The first Benetton product campaign created by Fabrica will be launched in 2001.

Give youth a chance

Ponzano, January 15th 2001. Young people from all over the world, colourful and dynamic, multiplied as in the mirrors of a funfair arcade, lighting up the traditional white background with their fresh spirit and optimism: these are the pictures for Benetton's worldwide product campaign for spring-summer 2001 produced, for the first time, by the creative hothouse Fabrica, the Group's communication research centre.

Simple yet sophisticated, the pictures for Benetton's new campaign are the work of young photographer James Mollison together with fellow artist-researchers in Fabrica who computer-enhanced them. "This was real Fabrica team work", said James Mollison, "and it was very exciting to work together to create an image that is not just simply a reproduction of what was photographed, but is a real challenge involving artistic refinement, taste and technology." The photographs convey a sense of a free, contemporary product and a positive, dynamic impression of the Benetton style: clean, fun-loving and colourful, designed to be seen on streets all over the world. The spring-summer 2001 product campaign will appear on hoardings and in the press from mid-February 2001 in over one hundred countries around the world.

James Mollison was born in Kenya in 1973 and studied in Great Britain, first at Oxford Brookes University and later at Newport School of Art and Design. In his two years in Fabrica he has shown himself to be particularly committed to social reportage. Among his works are Lavoratori (Workers), a photographic volume sponsored by the Veneto Regional Council and published by Feltrinelli, which offers a report, in black and white, on foreign workers in the factories of north-east Italy; and Kosovars, portraits of Kosovan refugees in camps in Albania.

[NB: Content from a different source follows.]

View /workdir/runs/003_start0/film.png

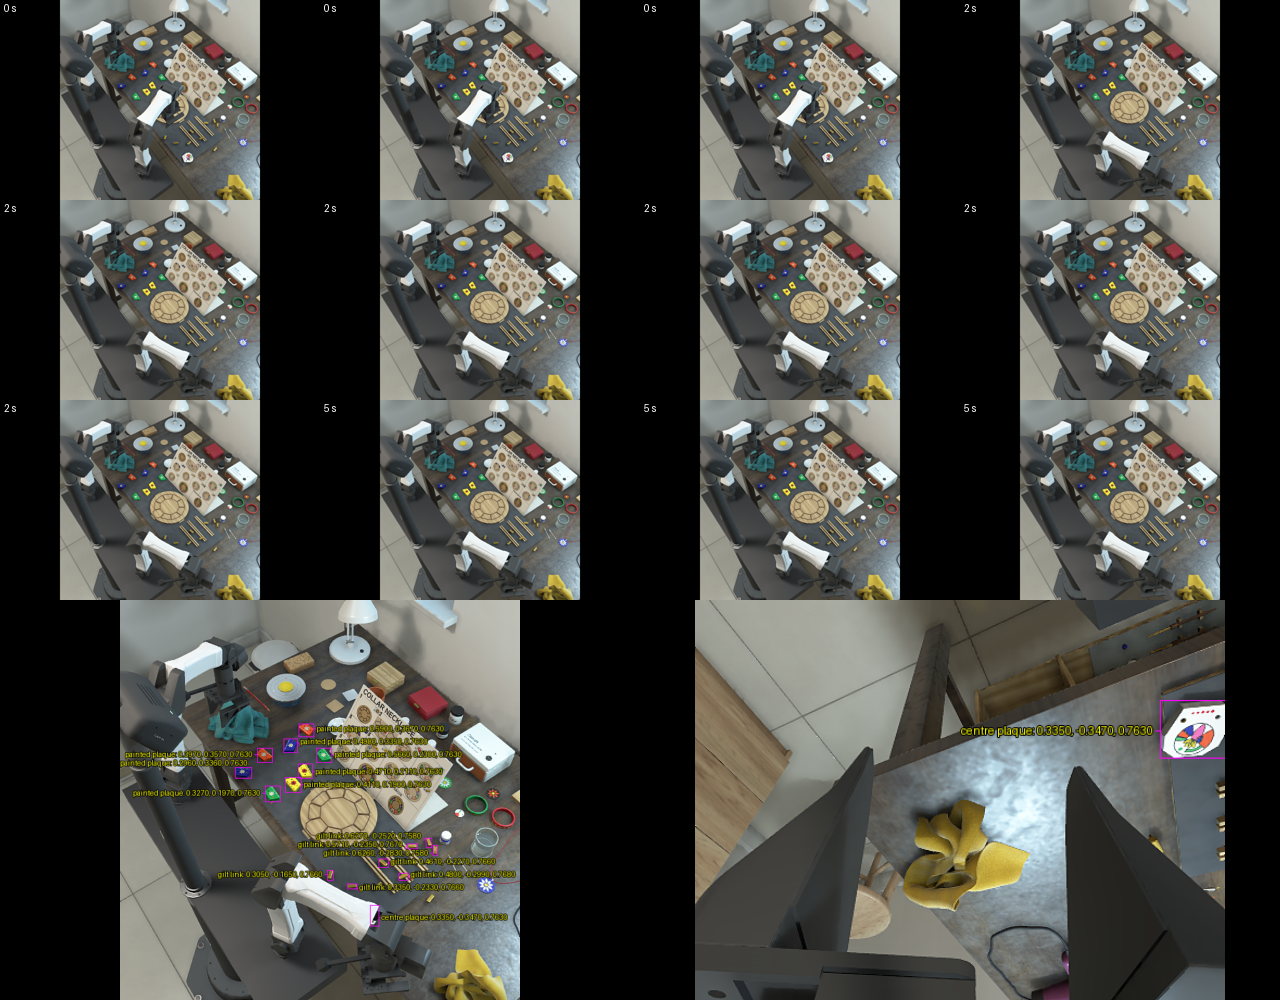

Fabrica is Benetton's centre for communication research and development founded in 1994 as part of the Group's cultural interests and is based in a magnificent set of buildings near Treviso, recently restored and enlarged by Japanese architect Tadao Ando. Guided by an international scientific committee, which also supervises its strategic, cultural and communication policies, Fabrica hosts young artist-researchers from all over the world who, after careful selection, are invited to work on communication projects in areas ranging from cinema to graphics, from industrial design to music, from publishing (Colors magazine and other publications) to new media.